The cell invasion assay results were consistent with the migration assay results. Compared with the control group, QHF significantly reduced the number of HepG2 cells migrating through the membrane filter (P<0.05 or P<0.01), and the invasive inhibition rate increased with the increase in QHF concentration. Thus, QHF exhibited marked inhibitory activity against the invasive ability of HepG2 cells in a concentration-dependent manner. A statistically significant difference was detected in cell number between the various QHF concentrations (QHF1-3: 20, 40 and 80 µg/ml) (P<0.05) (Fig. 3).

Using western blot analysis, it was demonstrated that, at 24 h after intervention, the expression levels of p-ERK were decreased significantly in the HepG2 cells treated with QHF compared with those in the control group cells, in a concentration-dependent manner (P<0.05); however, differences in the expression of ERK protein between the different experimental groups were not always detected. Overall the results suggest that QHF inhibits the ERK signaling pathway (Fig. 4).

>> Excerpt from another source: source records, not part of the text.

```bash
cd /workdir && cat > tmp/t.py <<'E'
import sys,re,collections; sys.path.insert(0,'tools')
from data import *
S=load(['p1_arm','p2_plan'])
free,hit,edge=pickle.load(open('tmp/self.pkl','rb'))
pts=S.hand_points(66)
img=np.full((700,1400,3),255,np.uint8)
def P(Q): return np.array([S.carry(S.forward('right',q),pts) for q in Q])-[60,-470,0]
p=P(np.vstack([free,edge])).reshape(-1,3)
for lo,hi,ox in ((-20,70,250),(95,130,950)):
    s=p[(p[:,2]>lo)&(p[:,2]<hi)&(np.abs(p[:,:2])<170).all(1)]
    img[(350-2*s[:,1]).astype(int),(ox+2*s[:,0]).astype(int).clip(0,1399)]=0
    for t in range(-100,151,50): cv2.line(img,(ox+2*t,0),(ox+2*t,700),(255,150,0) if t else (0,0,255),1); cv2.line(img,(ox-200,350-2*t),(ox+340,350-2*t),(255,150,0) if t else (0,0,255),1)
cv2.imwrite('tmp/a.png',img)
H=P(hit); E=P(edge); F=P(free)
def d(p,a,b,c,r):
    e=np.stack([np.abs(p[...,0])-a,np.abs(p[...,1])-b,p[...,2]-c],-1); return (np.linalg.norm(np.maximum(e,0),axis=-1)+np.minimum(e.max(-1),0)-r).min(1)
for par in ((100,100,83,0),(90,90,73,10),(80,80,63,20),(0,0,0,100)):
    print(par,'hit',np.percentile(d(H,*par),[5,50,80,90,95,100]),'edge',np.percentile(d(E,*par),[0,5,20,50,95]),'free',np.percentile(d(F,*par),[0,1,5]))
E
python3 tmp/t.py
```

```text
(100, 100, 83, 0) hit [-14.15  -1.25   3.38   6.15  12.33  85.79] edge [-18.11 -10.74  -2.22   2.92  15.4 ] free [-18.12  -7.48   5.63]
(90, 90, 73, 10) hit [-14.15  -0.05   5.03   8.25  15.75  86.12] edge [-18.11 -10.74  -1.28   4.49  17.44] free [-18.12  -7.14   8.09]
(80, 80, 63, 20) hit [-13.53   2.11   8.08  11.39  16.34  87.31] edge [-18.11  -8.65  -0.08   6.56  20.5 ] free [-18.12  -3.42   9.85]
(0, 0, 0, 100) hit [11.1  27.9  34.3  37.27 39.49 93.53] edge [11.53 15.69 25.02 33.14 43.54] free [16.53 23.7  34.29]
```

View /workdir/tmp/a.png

The results of western blot analysis showed that the expression levels of p-p38 and p-JNK were significantly increased in the HepG2 cells exposed to QHF for 24 h compared with those in the control group cells, in a concentration-dependent manner (P<0.05); however, the total expression levels of p38 and JNK protein in each group were not obviously altered. The results indicate that QHF is able to activate the p38 and JNK signaling pathways (Figs. 5 and 6).

PD98059 is an ERK-specific inhibitor that blocks the ERK signaling pathway. SB203580 is a specific p38 inhibitor that is able to inhibit p38 activity by blocking p38 signaling pathways. SP600125 specifically inhibits the actions of JNK by blocking the JNK signaling pathway. The results of the cell invasion experiments indicated that, following the blockage of the ERK pathway, the activity of the ERK pathway was decreased significantly compared with that in the cells treated solely with QHF (15±3.54 vs. 25±4.12; P<0.05). ERK inhibitors thus appear to enhance the ability of QHF to inhibit liver cancer cell invasion. After blocking p38, and therefore the JNK signaling pathway, the number of cells passing through the membrane filters was increased significantly compared with the cells treated with QHF alone (53±7.84 (QHF4 + SB203580) vs. 25±4.12 (QHF4), 45±8.92 (QHF4 + PD98059) vs. 25±4.12). This difference was statistically significant (P<0.01) indicating that the inhibition of liver cancer cell invasion by QHF is partially reversed by the p38 and JNK inhibitors (Fig. 7).